Friday, November 8, 2013

Stay in the fray


   This week’s gubernatorial election in Virginia, like it or not, signals the beginning of a new election cycle. It seems as though elections are frequent, and yet very little seems to get accomplished. And for reasons probably related to what seems like perpetual campaigning, many Americans have lost the cultural optimism that has always informed the belief that our difficulties can be solved once an election is decided.
    For many, the magnitude of problems seems to cause them to be angry, and more than angry, fearful.
    It’s not rare to hear complaints tinged with real bitterness about the overall lack of civility in our current political discourse, when the voices of Fox News or MSNBC or CNN can seem more concerned with destroying an enemy rather than seeking to explore solutions that benefit the entire nation and our citizens.
    This bitterness might be mitigated by an appreciation for the fact that Thomas Paine was correct when he wrote, “These are the times that try men’s souls.”
    Before deciding that the present discourse is historically unique and particularly troubled, remember that Alexander Hamilton was killed in a politically inspired duel. Abolitionist Sen. Charles Sumner was beaten with a cane on the floor of the U.S. Senate, by Southern Congressman Preston Brooks.  
    Campaigns have always taken on their own particularly negative tone, one that often turns to the personal.
    Cartoonists portrayed the heavily browed Abraham Lincoln as a devil.
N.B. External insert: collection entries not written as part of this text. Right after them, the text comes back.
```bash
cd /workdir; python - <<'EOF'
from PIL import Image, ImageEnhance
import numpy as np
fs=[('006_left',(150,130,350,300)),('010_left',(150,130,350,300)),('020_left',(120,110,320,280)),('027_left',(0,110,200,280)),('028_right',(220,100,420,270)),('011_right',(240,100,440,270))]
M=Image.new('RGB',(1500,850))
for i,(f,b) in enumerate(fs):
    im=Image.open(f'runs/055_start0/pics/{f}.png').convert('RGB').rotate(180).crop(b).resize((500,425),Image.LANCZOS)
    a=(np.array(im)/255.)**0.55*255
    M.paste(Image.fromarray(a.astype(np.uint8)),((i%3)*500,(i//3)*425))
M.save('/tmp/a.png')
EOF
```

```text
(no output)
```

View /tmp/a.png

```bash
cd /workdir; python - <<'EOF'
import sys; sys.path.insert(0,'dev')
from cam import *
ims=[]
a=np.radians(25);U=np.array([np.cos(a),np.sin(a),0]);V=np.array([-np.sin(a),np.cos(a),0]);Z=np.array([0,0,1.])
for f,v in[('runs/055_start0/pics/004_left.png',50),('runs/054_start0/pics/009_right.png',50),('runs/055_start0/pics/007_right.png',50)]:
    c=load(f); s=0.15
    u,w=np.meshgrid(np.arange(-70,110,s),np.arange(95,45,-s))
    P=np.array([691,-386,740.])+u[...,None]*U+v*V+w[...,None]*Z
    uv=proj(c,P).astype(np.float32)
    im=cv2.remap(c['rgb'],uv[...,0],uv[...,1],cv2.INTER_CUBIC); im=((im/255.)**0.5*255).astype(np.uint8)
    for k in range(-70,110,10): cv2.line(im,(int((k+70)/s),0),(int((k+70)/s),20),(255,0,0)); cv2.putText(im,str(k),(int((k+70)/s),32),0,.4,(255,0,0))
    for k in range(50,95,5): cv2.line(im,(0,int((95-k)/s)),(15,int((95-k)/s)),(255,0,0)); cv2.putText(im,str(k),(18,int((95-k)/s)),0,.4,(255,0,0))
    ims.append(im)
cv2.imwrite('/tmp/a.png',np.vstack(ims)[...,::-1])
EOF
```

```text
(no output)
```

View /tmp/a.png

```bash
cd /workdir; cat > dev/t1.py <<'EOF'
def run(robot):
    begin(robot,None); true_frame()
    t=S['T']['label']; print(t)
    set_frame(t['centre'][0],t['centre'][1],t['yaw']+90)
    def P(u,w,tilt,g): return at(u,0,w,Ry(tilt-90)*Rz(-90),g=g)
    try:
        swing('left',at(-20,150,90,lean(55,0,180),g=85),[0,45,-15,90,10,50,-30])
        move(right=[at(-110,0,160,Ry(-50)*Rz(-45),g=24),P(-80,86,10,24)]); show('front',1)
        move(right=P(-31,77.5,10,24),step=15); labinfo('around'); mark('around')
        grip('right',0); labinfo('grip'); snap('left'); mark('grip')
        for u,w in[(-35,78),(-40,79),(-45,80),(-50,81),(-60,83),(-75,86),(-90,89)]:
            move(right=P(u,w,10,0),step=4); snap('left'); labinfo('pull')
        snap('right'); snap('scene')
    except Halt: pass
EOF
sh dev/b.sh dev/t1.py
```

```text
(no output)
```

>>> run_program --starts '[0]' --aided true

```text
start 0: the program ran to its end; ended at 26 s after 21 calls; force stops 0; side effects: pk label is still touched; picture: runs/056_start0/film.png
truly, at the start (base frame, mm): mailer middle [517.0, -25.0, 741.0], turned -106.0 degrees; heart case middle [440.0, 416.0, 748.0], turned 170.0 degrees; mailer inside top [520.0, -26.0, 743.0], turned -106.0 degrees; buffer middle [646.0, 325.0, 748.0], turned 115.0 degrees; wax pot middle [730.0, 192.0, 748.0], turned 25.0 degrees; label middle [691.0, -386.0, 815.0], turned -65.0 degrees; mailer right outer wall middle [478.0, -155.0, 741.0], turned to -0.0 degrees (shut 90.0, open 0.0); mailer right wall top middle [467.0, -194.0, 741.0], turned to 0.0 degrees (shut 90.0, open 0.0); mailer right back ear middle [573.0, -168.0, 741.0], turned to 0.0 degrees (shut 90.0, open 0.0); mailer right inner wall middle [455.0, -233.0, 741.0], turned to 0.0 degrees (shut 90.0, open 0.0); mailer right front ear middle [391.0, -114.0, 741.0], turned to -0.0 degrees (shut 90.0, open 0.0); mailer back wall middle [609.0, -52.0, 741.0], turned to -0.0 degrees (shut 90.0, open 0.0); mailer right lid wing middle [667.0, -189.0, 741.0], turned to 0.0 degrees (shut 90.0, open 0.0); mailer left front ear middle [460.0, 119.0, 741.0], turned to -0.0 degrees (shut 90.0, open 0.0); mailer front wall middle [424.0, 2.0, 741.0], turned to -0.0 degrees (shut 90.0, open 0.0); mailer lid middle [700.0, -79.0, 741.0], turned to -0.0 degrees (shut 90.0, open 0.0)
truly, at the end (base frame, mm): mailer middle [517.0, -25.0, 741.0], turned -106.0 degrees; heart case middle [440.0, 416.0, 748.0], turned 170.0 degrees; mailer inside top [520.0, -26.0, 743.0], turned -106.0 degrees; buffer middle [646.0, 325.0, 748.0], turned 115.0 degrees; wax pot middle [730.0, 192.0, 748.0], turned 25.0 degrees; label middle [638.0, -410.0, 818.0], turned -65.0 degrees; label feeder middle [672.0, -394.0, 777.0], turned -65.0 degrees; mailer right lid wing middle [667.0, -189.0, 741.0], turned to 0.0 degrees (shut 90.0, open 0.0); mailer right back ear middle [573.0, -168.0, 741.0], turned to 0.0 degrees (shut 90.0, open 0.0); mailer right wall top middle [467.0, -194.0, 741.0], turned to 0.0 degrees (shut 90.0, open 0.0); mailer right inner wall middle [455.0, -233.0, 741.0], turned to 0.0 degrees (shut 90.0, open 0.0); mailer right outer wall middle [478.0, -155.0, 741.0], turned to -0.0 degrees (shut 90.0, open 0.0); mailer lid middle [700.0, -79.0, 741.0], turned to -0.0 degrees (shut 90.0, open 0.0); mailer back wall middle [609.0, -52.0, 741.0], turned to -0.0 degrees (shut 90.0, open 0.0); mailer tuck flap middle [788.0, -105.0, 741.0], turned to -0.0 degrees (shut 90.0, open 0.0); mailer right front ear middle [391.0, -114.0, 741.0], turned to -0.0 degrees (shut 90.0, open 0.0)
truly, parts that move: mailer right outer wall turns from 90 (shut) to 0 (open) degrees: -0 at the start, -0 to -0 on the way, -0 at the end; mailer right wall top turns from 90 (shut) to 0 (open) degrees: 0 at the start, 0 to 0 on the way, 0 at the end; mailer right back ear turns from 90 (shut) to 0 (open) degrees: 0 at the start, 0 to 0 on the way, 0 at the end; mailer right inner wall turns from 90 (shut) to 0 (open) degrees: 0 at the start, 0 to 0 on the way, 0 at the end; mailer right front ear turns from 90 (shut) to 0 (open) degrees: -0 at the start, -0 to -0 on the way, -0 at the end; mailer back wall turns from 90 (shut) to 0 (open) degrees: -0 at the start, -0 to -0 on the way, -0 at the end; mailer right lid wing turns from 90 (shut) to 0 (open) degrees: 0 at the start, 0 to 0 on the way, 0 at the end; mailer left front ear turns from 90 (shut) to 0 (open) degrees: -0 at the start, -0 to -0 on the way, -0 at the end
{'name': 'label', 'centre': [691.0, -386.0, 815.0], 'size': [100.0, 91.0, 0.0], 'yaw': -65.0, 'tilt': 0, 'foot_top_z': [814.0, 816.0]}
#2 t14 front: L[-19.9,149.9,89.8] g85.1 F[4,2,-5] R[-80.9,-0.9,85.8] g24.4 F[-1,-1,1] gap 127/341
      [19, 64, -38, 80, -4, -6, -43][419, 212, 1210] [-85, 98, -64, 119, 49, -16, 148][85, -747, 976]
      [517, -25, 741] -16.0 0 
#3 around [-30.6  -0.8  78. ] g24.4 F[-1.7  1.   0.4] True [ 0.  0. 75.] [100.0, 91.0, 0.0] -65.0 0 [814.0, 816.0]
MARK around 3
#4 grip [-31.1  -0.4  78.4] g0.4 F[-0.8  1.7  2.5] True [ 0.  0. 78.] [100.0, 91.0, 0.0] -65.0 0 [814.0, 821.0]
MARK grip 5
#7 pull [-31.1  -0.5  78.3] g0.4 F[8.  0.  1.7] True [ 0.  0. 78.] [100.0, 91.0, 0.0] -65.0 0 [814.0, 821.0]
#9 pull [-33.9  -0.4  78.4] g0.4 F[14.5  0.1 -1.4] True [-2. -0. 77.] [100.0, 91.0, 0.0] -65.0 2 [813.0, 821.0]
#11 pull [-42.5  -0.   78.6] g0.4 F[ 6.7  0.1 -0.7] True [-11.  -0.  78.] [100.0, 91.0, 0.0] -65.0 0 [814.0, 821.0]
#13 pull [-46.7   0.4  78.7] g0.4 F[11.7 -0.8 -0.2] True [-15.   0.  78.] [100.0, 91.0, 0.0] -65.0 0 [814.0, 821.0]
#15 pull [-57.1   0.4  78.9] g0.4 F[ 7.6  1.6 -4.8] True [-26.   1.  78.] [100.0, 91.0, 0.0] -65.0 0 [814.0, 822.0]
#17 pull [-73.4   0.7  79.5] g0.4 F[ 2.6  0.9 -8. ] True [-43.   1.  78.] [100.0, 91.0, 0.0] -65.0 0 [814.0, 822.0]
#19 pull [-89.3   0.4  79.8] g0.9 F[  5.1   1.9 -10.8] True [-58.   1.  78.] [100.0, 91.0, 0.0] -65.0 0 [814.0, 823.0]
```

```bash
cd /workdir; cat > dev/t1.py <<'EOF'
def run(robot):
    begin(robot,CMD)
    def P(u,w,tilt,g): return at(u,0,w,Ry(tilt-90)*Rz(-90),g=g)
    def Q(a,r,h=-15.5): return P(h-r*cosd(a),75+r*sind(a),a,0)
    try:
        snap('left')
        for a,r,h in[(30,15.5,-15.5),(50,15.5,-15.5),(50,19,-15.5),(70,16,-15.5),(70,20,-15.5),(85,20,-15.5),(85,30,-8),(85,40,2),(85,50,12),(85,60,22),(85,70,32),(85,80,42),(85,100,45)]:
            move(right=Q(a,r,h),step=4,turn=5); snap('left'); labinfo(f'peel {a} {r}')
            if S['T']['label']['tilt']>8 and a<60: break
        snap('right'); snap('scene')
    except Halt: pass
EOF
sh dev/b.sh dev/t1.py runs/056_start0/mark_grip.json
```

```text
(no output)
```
Opponents called him a charlatan, pointing to his habit of changing his positions as circumstances or the weight of history demanded. John Wilkes Booth’s murderous rage was fueled by publically expressed opinions that Lincoln would use imperial power to rule the defeated South.
    Sen. Joe McCarthy, who based the accusations he made in full view of early television cameras on the mysterious pieces of information in his briefcase, called war heroes President Dwight D. Eisenhower and Gen. George Marshall communists.
    President John F. Kennedy suggested that it is easier to curse the darkness than to work to increase the light. Now we are caught having to make the decision as to what role we wish to play, cynical non-participant or reasoning voter.
    If we are unwilling to allow the nasty, accusatory voices to be the only ones heard, it is time to man and woman up and stay active in the fray. Refusing to be involved in what might be uncomfortable just lets the bad guys win.